Google’s monopoly finally challenged, but what does a Mail & Guardian piece written in 35 seconds mean for our future?

Having been in newsrooms for more than two decades, I have seen editors and publishers react like ostriches in the face of long-promised and delivered dangers of the internet age. In keeping with popular myth, he buried his head in the sand in the hope that the threat would pass. (In reality and to be fair to birds like dinosaurs, I know that ostriches sense danger and cannot run away, they fall to the ground and keep hoping to blend into the terrain.)

Both reactions are generally how the most cynical way to describe the response of South African publishers to the changes that have been seen in the last 20 years. The response, justified by the fact that we are a third world country, means that the changes in the modern publishing world will be easier for us than in the first world. How wrong they are and what is the price of this industry and continues to pay.

I thought about this last week, as a friend and one of the smartest minds in matters related to software development in Silicon Valley talked to me through an artificial intelligence text generator and in this case – ChatGPT. As he spoke, my simplistic mind replayed one of Al Pacino’s less popular films, Simone, to figure out what he was explaining. If you haven’t seen the 2002 movie, I think for us only humans, it gives an explanation of what or where AI can take us.

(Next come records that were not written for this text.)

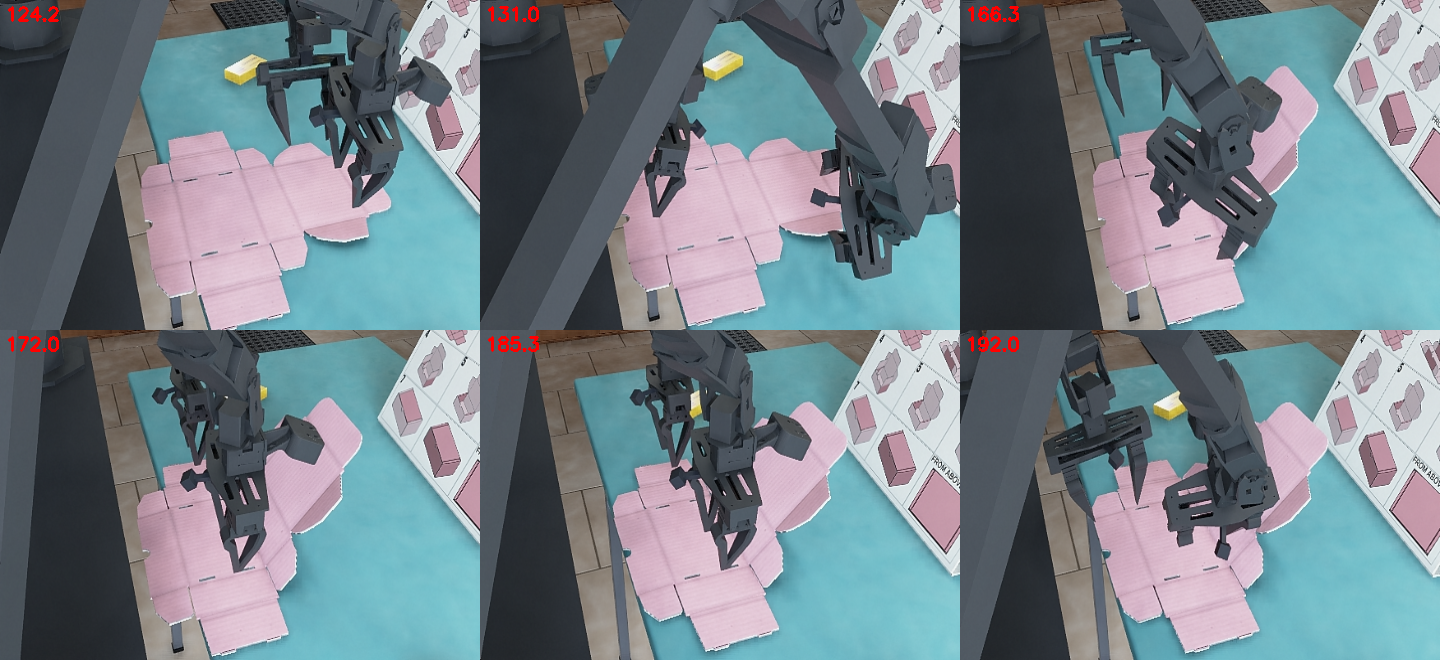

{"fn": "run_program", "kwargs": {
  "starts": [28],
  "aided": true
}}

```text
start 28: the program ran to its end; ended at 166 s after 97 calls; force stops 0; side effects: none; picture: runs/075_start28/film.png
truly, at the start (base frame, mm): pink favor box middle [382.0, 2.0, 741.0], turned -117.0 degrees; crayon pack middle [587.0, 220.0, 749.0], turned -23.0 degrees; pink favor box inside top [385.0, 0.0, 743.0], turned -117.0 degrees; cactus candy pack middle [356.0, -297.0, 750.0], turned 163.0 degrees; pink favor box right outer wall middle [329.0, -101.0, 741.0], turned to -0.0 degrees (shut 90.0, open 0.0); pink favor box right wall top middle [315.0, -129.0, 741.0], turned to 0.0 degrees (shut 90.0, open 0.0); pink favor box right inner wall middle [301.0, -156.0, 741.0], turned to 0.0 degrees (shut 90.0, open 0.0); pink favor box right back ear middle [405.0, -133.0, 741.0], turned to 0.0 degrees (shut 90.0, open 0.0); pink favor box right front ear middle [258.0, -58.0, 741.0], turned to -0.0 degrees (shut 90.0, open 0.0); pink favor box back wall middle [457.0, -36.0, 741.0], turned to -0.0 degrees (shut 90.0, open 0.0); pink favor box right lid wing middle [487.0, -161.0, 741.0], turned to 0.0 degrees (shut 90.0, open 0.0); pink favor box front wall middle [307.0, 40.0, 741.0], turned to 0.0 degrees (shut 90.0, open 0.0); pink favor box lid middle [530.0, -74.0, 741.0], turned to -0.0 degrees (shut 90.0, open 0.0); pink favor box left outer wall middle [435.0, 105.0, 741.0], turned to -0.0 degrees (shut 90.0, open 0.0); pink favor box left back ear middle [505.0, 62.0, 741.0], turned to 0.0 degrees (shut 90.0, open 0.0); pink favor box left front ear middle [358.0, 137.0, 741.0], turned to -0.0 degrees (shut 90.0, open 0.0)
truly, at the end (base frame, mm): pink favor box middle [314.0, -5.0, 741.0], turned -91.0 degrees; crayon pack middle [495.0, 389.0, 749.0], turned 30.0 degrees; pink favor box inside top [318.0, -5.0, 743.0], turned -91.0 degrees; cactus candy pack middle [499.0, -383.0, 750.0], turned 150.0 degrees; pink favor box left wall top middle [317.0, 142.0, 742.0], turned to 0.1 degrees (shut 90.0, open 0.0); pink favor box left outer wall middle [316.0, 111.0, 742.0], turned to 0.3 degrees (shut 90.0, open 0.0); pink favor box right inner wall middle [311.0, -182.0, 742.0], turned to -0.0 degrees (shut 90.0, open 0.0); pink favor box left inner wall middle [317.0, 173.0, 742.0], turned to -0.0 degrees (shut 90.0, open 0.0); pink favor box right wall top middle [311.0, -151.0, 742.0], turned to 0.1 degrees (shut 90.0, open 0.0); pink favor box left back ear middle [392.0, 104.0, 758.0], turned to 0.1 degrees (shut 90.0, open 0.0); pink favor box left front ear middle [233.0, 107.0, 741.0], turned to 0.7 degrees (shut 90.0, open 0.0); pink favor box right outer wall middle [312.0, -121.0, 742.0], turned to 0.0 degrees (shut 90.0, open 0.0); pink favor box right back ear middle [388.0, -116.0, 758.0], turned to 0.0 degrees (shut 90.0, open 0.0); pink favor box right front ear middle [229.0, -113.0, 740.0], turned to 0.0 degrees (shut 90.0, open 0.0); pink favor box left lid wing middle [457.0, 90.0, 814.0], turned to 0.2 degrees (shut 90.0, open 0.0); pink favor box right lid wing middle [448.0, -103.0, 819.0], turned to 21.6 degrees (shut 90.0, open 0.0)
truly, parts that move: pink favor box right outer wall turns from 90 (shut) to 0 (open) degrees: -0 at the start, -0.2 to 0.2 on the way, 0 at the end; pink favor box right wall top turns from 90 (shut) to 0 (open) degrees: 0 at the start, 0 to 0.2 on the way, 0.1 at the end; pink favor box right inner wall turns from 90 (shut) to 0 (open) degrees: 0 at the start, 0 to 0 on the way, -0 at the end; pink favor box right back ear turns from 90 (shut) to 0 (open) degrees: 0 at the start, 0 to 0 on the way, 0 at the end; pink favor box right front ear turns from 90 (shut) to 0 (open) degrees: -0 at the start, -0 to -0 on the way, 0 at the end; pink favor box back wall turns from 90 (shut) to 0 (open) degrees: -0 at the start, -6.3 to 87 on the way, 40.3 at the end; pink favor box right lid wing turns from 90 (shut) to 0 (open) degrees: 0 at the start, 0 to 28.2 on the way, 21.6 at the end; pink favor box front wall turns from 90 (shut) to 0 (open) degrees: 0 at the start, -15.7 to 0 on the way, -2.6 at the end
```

Anyway back to now, in practice I showed what ChatGPT can do in my life Mail & Guardians. I have linked a video where I asked AI to write me a short story Mail & Guardians trends in the South African economy. In less than a minute, he created a story, the way a junior reporter can. It’s mind boggling. For more fun, I asked the bot to write a Valentine’s letter in the style of Ernest Hemingway, it’s a very impressive letter.

I now really understand the behavior of the “ostrich” last year.

This AI technology is a game changer not only for Google, which has held the search monopoly since 1998, but for almost every sector in any economy around the globe. This is something that schools and universities around the world – most of all education systems – should be defeated. How will they try

This AI is not just a chatbot, it creates articles, essays and codes in seconds. Students who already know their promise can use ChatGPT to do their schoolwork and exams. We know how quickly this awareness or has spread among students in more prosperous universities.

As a Harvard Business Publishing piece written a few weeks ago warned that if used unethically, there is a growing concern that technology can reduce the process and purpose of learning. The question for Ivy League schools is whether academics adapt or resist?

What publishers like Mail & Guardians and our friends do? Are we the current custodians of the important institutions of our democracy, hoping that this development will just pass us by and leave us standing. Due to the restructuring of the media space that has taken place, it is more fun to act like the publishers of the past. But that would be irresponsible. But exactly, what we do – I don’t know. As far as I know, his hands can’t fold.

Digitization in the global and local economy is accelerating due to the Covid-19 pandemic, so the online economy is exploding in our backyard – in ways we don’t understand. In sectors that are supposed to be safer to work in like the financial sector which is still high, jobs are being lost at an alarming rate. ChatGPT will only present more challenges.

What an exciting and scary time to be alive. Oh and by the way, Happy Valentines Day, I think it’s an easier concept to understand.